From watches to toothbrushes, mobile phones to cars, batteries are a power source for many of our everyday belongings. And while their beginnings can be traced back to the 19th century, their innovation has transformed industries, technology use and society at large today.
Energy storage systems such as pumped-hydropower have long played an important role in balancing electricity systems, but as the UK and countries around the world seek to decarbonise industries and make greater use of intermittent, renewable sources, there is a need for greater levels of storage.
While pumped-hydro storage requires the right kind of terrain, batteries can theoretically be built wherever there is the space and investment. But what actually is a battery, and how does it work?
Turning chemicals to electrical flow
Batteries are comprised of one or more cells which store chemical energy, and are able to convert that energy into electricity. In most batteries, there are three main components: an anode, cathode and electrolyte.
The anode and cathode are terminals for the flow of energy and are typically made of metal. The electrolyte is a chemical medium that sits between the terminals allowing an electrical charge to pass through. This is often a liquid, but increasingly research points to the potential to use solids and create what are known as solid-state batteries.
It’s only when a battery is connected to a device that it completes a circuit and chemical reactions take place that allow the flow of electrical energy from the battery to the device. But how much electrical energy a battery can dispense has always been a hurdle to using them as a power source, making rechargeable batteries an important breakthrough.
The same reaction backwards
A key element in battery development was the exploration of rechargeable cells. These have long provided mobility and reliability in small scale outputs, but are now being looked to as a source of large-scale energy storage.
Invented by physician Gaston Planté in 1859, rechargeable batteries are possible because the chemical reactions that take place are reversible. Once the initial stored charge has been depleted via chemical reaction, these reactions occur again, but this time backwards, to store a new charge.
Using a lead-acid system, Planté’s composition was similar to that found in rechargeable batteries used in cars and motorbikes today, although the characteristics of these cells, such as their heavy weight, meant they were not convenient for many other uses.
As a result, a journey of continuous research and optimisation to decrease the size and weight of rechargeable batteries began. This includes investigation into the alternative chemical compositions found in batteries today – nickel-metal hydride and lithium-ion to name two.

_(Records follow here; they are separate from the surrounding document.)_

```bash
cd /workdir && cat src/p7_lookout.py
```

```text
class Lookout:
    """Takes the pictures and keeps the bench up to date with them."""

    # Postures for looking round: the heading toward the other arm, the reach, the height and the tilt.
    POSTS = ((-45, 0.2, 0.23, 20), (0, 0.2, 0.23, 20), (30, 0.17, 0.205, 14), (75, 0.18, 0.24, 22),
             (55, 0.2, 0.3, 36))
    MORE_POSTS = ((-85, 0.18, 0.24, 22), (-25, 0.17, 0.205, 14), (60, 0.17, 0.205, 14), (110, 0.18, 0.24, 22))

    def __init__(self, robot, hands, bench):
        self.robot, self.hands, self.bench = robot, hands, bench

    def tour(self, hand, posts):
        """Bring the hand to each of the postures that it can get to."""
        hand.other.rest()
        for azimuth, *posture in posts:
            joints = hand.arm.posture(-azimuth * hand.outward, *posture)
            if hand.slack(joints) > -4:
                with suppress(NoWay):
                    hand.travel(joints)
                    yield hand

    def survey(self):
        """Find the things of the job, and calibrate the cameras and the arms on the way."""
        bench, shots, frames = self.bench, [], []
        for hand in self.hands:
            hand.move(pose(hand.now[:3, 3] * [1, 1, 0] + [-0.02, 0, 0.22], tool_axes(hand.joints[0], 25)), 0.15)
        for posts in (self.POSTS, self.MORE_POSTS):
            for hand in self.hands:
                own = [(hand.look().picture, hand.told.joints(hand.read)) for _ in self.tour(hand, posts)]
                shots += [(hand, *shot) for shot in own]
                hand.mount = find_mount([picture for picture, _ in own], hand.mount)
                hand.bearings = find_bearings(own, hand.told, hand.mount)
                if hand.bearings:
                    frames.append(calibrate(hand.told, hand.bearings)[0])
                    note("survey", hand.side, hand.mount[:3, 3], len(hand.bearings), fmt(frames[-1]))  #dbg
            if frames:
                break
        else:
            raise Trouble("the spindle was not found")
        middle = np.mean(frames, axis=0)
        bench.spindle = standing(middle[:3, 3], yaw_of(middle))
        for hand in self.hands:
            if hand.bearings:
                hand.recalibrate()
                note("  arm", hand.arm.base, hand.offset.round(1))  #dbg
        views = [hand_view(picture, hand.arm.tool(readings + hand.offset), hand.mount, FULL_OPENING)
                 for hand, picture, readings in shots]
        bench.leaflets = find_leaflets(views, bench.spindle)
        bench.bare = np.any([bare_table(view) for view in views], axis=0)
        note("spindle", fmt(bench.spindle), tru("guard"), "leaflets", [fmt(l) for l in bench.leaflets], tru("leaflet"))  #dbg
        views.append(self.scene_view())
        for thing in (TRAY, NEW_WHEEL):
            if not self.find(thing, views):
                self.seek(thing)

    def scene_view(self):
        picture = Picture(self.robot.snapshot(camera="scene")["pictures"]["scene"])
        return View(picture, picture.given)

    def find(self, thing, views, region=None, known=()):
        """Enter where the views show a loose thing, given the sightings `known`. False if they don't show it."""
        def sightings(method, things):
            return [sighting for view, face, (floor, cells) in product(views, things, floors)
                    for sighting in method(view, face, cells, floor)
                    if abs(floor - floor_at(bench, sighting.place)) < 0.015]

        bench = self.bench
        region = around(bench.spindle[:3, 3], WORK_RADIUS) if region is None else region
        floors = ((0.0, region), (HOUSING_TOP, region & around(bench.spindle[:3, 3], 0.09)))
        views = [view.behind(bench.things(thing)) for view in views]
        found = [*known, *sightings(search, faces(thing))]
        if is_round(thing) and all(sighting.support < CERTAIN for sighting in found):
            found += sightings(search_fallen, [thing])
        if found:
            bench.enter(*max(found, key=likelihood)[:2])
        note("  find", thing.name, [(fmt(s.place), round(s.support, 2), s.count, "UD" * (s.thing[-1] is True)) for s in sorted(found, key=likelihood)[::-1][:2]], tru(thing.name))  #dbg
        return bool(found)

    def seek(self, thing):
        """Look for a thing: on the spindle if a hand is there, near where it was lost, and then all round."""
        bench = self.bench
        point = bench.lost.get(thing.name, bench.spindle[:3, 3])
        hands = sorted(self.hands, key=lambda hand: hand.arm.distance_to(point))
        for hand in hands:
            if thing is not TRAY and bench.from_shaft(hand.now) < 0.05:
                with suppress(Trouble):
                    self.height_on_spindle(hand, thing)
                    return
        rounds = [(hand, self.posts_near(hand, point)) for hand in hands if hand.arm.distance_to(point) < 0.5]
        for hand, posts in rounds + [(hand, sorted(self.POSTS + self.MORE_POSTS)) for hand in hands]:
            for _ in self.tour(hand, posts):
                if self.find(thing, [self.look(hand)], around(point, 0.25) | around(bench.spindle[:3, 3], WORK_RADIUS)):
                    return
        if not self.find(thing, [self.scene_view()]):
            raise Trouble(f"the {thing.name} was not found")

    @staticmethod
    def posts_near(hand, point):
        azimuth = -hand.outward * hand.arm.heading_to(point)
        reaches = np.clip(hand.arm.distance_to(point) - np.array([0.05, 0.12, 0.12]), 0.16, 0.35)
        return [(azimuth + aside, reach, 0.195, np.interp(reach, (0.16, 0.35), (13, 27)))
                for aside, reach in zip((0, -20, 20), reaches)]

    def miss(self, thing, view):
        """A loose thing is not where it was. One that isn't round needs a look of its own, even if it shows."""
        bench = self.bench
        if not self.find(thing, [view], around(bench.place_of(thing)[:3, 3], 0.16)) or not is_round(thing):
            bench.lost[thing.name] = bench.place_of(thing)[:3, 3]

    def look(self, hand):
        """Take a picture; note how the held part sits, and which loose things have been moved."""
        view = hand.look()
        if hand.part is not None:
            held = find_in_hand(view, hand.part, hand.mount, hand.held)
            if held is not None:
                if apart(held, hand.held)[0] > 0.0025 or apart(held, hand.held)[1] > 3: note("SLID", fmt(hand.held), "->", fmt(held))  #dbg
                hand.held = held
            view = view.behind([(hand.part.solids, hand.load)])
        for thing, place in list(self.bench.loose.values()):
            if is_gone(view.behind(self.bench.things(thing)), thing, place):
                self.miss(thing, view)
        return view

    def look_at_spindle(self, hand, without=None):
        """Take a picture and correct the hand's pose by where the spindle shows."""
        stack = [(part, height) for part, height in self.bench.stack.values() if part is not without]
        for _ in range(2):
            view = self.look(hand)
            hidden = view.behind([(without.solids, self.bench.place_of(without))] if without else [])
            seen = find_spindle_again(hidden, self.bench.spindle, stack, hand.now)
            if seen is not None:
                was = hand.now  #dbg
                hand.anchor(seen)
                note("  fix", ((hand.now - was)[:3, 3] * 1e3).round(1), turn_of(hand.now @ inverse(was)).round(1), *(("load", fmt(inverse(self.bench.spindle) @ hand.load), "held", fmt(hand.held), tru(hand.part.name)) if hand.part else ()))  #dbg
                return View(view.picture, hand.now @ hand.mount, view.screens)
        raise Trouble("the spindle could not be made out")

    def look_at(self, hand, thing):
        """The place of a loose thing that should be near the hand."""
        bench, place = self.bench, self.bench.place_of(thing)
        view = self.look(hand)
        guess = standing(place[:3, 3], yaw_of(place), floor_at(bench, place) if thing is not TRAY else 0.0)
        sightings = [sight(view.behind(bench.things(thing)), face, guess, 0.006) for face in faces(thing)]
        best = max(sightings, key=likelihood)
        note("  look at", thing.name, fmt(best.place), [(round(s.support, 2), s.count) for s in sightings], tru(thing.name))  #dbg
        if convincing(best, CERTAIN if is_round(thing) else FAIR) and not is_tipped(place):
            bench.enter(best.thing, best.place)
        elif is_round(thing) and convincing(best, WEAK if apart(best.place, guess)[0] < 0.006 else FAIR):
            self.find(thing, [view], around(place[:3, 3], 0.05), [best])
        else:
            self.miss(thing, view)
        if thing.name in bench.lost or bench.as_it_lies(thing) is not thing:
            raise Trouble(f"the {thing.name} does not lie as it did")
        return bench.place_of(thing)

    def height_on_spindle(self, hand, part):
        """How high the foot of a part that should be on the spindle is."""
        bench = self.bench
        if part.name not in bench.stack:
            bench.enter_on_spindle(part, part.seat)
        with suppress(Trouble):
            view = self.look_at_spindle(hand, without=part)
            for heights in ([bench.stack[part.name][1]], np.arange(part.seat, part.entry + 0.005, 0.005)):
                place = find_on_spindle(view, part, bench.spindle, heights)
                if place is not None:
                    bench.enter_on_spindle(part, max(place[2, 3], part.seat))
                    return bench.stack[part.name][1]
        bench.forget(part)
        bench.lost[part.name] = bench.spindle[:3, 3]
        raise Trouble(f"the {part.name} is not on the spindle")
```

Recharging in a low-carbon energy system
Just as we have seen the size and capacity of batteries bettered throughout history, the application and optimisation of modern-day lithium-ion cells looks to continue too, powering the world’s move towards a low carbon, renewable energy future.
From electric vehicle batteries with a million mile lifespan to a 200 megawatt battery farm in South Africa, lithium-ion allows reasonably large-scale energy storage. It can also play a key role in power grid stabilisation over short durations of time such as a few hours.
For the UK to run on 100% renewable electricity sources, batteries would be imperative in complimenting other flexible renewables, such as biomass and hydropower. As a support technology, batteries can help ensure a continuous supply of electricity to homes and cities, even when cloud cover and low wind prevents other sources generating.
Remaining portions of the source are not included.